「心から、添田さんが心配なんだね」
「あぁ……その気持ちは、嘘なんかじゃねぇ」
すると、不意にギシッとベッドのスプリングが鳴ったような気がした。
「奥に誰かいるんすか?」
「いいや、誰もいないよ?」
「そうっすか……気のせいか?」
確かに、音が聞こえた気がしたけど、まぁそんなの今はどうでもいい。
「だから俺、早くアイツに会わねーと」
「ふふっ、そうだね。会えるといいね」
意味深に笑う鈴原先生に、俺は眉間にシワを寄せる。
「何スカ、その含んだ言い方は」
占い師みてーだな、この人。
まるて、なんでもお見通しみたいな言い方と見透かす視線。
それが、少し苦手だ。
「でも、急いては事を仕損じるともいうしね。
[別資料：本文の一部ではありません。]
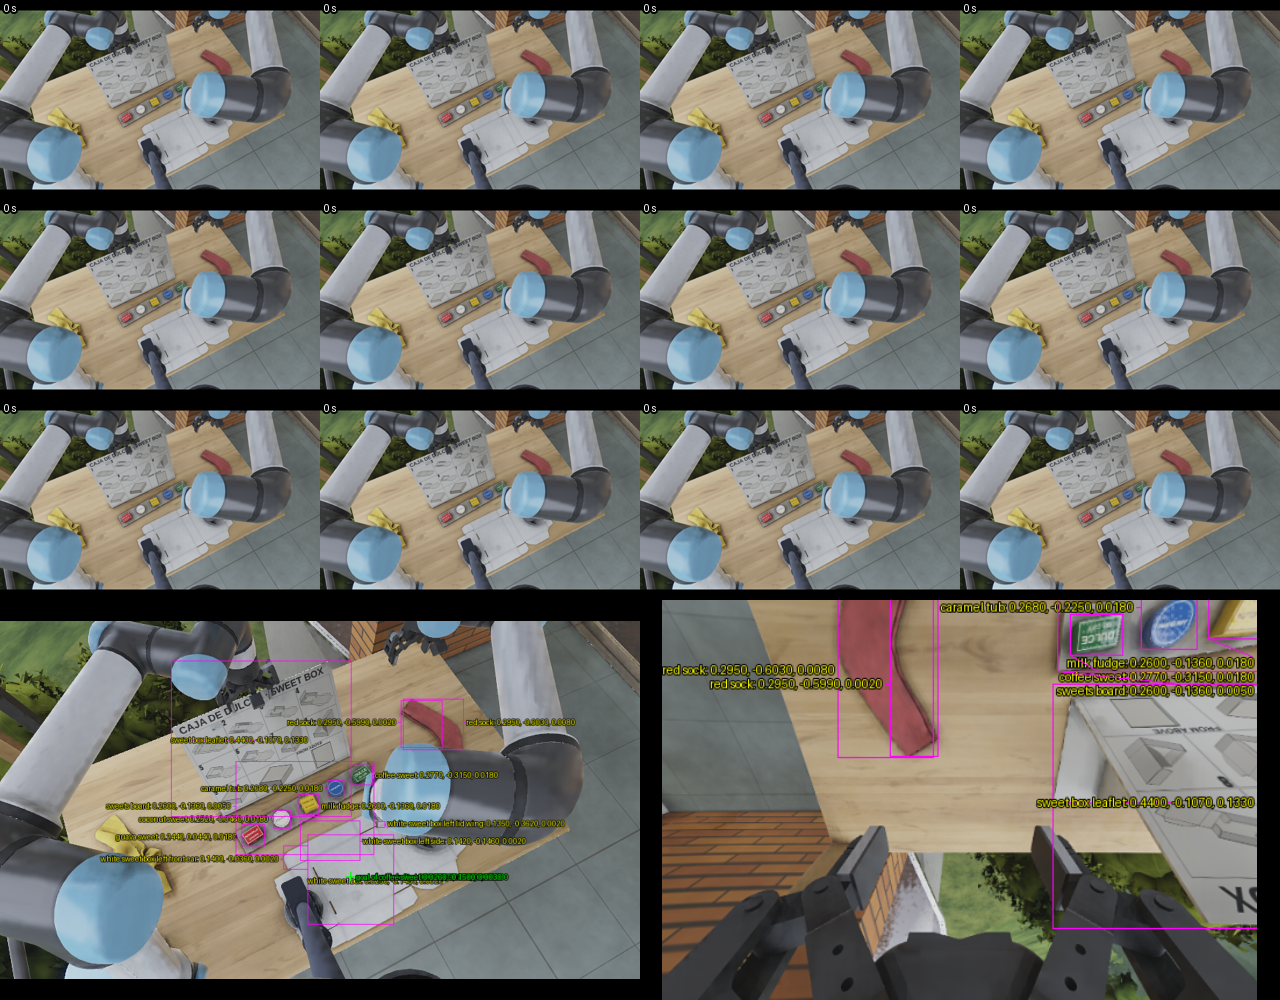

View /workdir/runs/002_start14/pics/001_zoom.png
会うのは明日にしなさいな」
「はぁ?」
「先生の言うことは、聞いといた方がいいよ。添田さんは、早退すると思うから」
確証はないのに、その視線と物言いが、やけに説得力がある。
有無を言わせない笑顔に押されて、俺は静かに頷いた。
そして、決意して早々に不完全燃焼のまま、俺は保健室を後にするのだった。